Anyone have any thoughts on this 8o

What would you want to get out of that? Do you think the investment is worth it? How would getting your Master's in Business compare to a Master's in an IT related field? Do you need the Master's right now?

All questions you have to ask yourself.
 
Currently working towards my degree in IT and minor in business. Have about a semester left(still undecided which direction I want to go with my degree). My academic advisor brought up the idea of going for my masters in business.

Anyone have any thoughts on this
nerd.gif
Don't go for the Masters in Business unless a company is paying for it. IMO it isn't worth it unless you get some experience under your belt.
 
Currently working towards my degree in IT and minor in business. Have about a semester left(still undecided which direction I want to go with my degree). My academic advisor brought up the idea of going for my masters in business.
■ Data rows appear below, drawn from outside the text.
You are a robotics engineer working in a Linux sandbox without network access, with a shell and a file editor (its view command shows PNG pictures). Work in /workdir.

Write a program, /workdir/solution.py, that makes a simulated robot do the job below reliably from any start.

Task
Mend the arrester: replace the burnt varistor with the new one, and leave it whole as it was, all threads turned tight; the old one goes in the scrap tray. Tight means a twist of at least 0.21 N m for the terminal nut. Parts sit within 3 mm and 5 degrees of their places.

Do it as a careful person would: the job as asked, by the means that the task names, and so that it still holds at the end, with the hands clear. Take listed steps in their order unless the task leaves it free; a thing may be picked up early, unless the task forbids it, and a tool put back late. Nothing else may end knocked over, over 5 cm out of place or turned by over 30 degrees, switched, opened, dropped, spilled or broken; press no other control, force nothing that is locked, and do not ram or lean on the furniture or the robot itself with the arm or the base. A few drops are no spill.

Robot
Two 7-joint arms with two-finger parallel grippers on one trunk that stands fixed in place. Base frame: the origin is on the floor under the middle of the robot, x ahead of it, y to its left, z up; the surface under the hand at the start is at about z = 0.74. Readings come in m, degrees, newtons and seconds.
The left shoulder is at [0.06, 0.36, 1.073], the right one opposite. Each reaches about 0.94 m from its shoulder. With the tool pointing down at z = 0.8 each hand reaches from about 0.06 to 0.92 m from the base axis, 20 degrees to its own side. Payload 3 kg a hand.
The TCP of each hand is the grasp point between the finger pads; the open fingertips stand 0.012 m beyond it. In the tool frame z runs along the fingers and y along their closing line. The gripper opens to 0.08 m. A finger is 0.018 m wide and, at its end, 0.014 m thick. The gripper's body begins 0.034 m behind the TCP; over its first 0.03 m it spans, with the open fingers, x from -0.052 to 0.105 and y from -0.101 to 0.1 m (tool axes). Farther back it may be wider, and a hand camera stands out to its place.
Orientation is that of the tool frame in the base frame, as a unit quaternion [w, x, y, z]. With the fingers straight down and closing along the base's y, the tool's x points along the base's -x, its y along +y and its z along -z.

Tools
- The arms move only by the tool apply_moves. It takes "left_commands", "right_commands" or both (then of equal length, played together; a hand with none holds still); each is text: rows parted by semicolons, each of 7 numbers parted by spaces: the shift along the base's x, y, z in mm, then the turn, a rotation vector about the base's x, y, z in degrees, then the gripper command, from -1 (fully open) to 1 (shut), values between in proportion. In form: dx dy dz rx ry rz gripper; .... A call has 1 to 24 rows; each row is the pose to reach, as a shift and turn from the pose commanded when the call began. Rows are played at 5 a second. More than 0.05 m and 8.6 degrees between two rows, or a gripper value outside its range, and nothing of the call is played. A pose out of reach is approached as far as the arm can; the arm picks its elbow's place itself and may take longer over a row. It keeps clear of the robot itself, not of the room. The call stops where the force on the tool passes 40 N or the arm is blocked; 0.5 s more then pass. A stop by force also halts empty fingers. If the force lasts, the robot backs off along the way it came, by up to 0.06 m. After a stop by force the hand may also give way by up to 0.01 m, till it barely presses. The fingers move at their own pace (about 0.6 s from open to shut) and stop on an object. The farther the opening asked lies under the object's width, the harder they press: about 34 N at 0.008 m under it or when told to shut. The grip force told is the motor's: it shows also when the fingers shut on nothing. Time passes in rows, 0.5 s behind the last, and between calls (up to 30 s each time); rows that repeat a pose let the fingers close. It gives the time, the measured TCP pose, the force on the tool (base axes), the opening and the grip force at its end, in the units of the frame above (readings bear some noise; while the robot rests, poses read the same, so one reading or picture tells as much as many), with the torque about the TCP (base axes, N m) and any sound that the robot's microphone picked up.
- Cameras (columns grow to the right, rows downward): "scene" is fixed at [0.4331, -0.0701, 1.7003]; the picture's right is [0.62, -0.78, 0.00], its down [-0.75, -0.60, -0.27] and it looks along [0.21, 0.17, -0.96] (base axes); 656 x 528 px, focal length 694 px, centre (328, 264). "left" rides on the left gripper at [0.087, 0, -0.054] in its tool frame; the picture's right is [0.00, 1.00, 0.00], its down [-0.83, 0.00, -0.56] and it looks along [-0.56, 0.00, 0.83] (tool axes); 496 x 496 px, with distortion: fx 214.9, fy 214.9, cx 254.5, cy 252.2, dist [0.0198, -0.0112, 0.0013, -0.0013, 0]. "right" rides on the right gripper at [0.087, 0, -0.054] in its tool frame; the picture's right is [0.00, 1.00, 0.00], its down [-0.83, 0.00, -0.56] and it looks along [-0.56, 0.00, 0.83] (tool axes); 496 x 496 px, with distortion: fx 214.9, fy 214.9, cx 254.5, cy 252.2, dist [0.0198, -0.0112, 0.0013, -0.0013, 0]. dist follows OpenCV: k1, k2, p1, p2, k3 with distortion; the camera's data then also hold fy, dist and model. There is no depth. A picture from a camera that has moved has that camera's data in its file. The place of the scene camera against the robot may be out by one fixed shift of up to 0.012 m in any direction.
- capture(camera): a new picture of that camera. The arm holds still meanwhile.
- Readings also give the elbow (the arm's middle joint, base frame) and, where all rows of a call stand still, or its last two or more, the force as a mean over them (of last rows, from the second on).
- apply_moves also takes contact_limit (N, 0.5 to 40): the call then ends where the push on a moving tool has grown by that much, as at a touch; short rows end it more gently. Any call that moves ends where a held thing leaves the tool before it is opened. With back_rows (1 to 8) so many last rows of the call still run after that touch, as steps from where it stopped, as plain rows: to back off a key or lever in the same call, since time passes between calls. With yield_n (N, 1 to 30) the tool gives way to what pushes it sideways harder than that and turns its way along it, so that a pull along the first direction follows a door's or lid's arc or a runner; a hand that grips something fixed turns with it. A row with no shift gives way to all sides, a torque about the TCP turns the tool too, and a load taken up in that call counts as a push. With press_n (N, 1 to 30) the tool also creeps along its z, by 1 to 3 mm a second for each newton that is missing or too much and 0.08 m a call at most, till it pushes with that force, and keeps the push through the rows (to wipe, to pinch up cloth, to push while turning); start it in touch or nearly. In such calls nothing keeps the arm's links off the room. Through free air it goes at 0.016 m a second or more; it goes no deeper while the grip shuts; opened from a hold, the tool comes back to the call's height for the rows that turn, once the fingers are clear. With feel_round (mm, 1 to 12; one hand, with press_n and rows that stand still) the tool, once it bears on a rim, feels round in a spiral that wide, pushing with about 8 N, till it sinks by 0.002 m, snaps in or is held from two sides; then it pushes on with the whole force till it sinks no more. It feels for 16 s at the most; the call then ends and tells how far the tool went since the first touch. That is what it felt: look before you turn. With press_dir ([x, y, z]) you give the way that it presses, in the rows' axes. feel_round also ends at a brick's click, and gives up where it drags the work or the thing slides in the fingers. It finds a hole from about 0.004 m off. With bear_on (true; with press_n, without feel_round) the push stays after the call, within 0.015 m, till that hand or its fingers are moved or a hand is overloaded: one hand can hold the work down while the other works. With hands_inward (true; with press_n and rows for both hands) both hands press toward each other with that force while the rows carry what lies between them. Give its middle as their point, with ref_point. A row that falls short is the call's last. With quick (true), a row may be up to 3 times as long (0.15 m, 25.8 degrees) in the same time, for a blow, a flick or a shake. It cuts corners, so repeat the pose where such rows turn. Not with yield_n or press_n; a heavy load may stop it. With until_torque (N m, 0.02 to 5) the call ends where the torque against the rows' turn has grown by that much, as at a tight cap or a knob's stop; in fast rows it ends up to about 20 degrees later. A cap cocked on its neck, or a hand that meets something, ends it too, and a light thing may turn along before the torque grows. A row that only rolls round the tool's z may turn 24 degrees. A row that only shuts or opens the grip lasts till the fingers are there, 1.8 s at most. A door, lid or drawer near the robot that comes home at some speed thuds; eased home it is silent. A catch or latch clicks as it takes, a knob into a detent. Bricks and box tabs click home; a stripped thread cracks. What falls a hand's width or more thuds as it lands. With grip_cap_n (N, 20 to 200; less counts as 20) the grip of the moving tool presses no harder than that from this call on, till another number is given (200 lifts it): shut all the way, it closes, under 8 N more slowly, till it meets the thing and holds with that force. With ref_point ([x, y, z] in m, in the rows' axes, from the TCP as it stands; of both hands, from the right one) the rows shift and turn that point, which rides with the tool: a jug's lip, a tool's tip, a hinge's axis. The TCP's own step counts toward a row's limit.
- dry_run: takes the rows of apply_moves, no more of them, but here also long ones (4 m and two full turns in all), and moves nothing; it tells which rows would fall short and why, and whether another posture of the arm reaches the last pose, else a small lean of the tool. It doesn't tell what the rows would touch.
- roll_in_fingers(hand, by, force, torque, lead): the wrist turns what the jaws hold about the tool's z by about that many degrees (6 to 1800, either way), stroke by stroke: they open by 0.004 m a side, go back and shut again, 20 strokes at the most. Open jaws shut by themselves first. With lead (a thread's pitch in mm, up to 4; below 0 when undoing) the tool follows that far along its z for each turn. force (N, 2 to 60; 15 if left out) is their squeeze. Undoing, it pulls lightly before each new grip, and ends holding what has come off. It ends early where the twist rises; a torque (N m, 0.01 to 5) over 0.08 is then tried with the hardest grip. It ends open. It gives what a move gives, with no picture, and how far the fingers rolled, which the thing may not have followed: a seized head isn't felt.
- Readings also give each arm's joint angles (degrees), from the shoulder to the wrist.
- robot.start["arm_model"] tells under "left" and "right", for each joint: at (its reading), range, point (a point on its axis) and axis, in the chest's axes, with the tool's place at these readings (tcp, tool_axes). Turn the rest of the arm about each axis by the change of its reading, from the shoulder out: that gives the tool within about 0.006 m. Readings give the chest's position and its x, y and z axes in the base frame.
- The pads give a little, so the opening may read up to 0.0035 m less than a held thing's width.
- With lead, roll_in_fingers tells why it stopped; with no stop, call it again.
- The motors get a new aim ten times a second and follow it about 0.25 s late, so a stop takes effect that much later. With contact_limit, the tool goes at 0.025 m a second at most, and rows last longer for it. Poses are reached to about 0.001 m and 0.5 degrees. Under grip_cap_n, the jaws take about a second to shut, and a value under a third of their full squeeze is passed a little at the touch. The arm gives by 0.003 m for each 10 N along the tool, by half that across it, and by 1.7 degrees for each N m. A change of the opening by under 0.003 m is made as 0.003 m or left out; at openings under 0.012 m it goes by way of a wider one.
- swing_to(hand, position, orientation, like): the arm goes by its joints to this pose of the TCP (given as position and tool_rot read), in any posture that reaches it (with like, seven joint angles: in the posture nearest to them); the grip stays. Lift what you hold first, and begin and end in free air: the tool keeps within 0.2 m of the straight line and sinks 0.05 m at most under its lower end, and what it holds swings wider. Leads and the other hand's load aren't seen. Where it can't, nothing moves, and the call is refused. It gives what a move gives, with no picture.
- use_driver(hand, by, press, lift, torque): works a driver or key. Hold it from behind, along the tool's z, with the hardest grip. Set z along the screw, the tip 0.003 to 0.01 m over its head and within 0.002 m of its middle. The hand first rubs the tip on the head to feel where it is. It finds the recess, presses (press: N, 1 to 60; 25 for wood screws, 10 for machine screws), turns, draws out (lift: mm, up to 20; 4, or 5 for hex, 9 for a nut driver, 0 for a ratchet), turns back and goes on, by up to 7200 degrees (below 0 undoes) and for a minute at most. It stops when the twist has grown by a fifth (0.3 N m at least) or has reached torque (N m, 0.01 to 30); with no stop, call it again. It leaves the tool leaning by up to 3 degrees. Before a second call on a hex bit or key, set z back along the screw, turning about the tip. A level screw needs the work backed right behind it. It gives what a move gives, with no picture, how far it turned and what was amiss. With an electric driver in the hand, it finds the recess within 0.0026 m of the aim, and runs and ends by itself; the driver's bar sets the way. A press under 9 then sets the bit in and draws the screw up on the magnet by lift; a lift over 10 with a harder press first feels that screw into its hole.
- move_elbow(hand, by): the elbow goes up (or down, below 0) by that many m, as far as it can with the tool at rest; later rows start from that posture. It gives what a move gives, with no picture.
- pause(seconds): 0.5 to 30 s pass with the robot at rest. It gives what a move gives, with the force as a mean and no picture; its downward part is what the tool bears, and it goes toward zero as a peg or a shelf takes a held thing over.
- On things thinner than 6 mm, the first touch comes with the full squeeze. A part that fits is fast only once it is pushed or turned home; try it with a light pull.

Anyone have any thoughts on this
nerd.gif
Why not major in MIS or something so you can get both IT and business exposure in your curriculum without having to minor? I dont think a minor is worth the costs
 
Last edited:
An MBA is only worth it if you are trying to move into senior management or you majored in something useless and need to change careers
 
Anybody mess with biomedical informatics? Can get the MS online in as little as 18 months.
 
Got a senior business analyst interview coming up next week. Im underqualified in terms of the yearly requirements but Ive had experience doing everything listed in the duties/responsibilities section. Hopefully I can get it and get fat pay jump. Googled up the Sr BA salary for the company and it was averaging $125k but I dont think Im worth that much right now lol.
 
Last edited:
Got a senior business analyst interview coming up next week. I think Im underqualified in terms of the yearly requirements but Ive had experience doing everything listed in the duties/responsibilities section. Hopefully I can get it and get fat pay jump. Googled up the Sr BA salary for the company and it was averaging $125k but I dont think Im worth that much right now lol.

Good luck.

Even without the years of experience just tell them what the projects were where you used the skills, and how involved in it you were.

Did they discuss compensation before the interview was set up? If not shoot for that average when you're done. Just tell them you see the average is 120k and you want to start from there, but you're willing to negotiate with benefits etc. They'll probably try to give you under based on years of experience though.
 
At a crossroads where I'm debating getting an AS in Computer Information Systems from the local CC or just getting my min requirements and pushing for a Masters. Been looking at the background and curriculum and feel that I'm nowhere near what they're expecting for Master's degree candidates. Also, cost plays a major factor where I know I can swing paying for a few classes to get the AS out of pocket but can't really afford the Master's programs and don't think I'd get the loans.
 
Good luck.

Even without the years of experience just tell them what the projects were where you used the skills, and how involved in it you were.

Did they discuss compensation before the interview was set up? If not shoot for that average when you're done. Just tell them you see the average is 120k and you want to start from there, but you're willing to negotiate with benefits etc. They'll probably try to give you under based on years of experience though.
We havent discussed compensation at all. It just a number I pulled from Glassdoor. You think I should ask for that average (120k) even if I dont think my skills or knowledge are worthy of that yet?